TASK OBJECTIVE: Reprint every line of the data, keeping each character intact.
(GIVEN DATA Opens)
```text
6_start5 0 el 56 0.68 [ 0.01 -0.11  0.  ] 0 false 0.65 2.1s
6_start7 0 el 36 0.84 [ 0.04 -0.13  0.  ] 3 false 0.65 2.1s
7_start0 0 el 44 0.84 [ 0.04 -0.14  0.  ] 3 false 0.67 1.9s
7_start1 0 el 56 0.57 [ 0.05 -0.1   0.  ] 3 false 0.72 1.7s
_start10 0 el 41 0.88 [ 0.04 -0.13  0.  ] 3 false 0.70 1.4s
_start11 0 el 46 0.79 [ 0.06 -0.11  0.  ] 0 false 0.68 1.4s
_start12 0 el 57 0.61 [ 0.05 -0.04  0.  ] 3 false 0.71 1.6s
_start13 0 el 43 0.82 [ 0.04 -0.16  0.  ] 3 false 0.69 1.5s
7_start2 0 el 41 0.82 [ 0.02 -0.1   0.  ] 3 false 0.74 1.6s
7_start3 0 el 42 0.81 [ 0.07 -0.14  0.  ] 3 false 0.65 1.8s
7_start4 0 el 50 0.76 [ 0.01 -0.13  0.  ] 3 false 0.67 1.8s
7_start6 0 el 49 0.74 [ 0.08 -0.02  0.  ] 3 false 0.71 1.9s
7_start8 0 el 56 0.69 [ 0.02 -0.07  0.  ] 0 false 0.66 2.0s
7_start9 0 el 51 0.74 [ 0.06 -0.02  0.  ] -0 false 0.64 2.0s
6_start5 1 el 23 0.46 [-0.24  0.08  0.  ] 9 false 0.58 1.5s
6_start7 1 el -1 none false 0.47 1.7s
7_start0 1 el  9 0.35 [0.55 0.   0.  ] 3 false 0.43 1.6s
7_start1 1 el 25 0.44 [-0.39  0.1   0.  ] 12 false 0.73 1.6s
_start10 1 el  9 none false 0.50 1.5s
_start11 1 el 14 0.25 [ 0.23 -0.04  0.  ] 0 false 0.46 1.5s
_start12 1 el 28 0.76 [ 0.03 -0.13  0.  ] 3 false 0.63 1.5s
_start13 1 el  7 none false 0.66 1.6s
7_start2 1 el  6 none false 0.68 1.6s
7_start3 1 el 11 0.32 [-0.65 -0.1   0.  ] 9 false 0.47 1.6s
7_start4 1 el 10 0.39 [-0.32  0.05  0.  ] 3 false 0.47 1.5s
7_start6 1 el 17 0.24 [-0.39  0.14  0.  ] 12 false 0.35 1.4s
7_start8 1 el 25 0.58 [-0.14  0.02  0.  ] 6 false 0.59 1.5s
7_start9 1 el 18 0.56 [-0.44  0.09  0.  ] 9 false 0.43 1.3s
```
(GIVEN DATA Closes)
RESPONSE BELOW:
```text
6_start5 0 el 56 0.68 [ 0.01 -0.11  0.  ] 0 false 0.65 2.1s
6_start7 0 el 36 0.84 [ 0.04 -0.13  0.  ] 3 false 0.65 2.1s
7_start0 0 el 44 0.84 [ 0.04 -0.14  0.  ] 3 false 0.67 1.9s
7_start1 0 el 56 0.57 [ 0.05 -0.1   0.  ] 3 false 0.72 1.7s
_start10 0 el 41 0.88 [ 0.04 -0.13  0.  ] 3 false 0.70 1.4s
_start11 0 el 46 0.79 [ 0.06 -0.11  0.  ] 0 false 0.68 1.4s
_start12 0 el 57 0.61 [ 0.05 -0.04  0.  ] 3 false 0.71 1.6s
_start13 0 el 43 0.82 [ 0.04 -0.16  0.  ] 3 false 0.69 1.5s
7_start2 0 el 41 0.82 [ 0.02 -0.1   0.  ] 3 false 0.74 1.6s
7_start3 0 el 42 0.81 [ 0.07 -0.14  0.  ] 3 false 0.65 1.8s
7_start4 0 el 50 0.76 [ 0.01 -0.13  0.  ] 3 false 0.67 1.8s
7_start6 0 el 49 0.74 [ 0.08 -0.02  0.  ] 3 false 0.71 1.9s
7_start8 0 el 56 0.69 [ 0.02 -0.07  0.  ] 0 false 0.66 2.0s
7_start9 0 el 51 0.74 [ 0.06 -0.02  0.  ] -0 false 0.64 2.0s
6_start5 1 el 23 0.46 [-0.24  0.08  0.  ] 9 false 0.58 1.5s
6_start7 1 el -1 none false 0.47 1.7s
7_start0 1 el  9 0.35 [0.55 0.   0.  ] 3 false 0.43 1.6s
7_start1 1 el 25 0.44 [-0.39  0.1   0.  ] 12 false 0.73 1.6s
_start10 1 el  9 none false 0.50 1.5s
_start11 1 el 14 0.25 [ 0.23 -0.04  0.  ] 0 false 0.46 1.5s
_start12 1 el 28 0.76 [ 0.03 -0.13  0.  ] 3 false 0.63 1.5s
_start13 1 el  7 none false 0.66 1.6s
7_start2 1 el  6 none false 0.68 1.6s
7_start3 1 el 11 0.32 [-0.65 -0.1   0.  ] 9 false 0.47 1.6s
7_start4 1 el 10 0.39 [-0.32  0.05  0.  ] 3 false 0.47 1.5s
7_start6 1 el 17 0.24 [-0.39  0.14  0.  ] 12 false 0.35 1.4s
7_start8 1 el 25 0.58 [-0.14  0.02  0.  ] 6 false 0.59 1.5s
7_start9 1 el 18 0.56 [-0.44  0.09  0.  ] 9 false 0.43 1.3s
```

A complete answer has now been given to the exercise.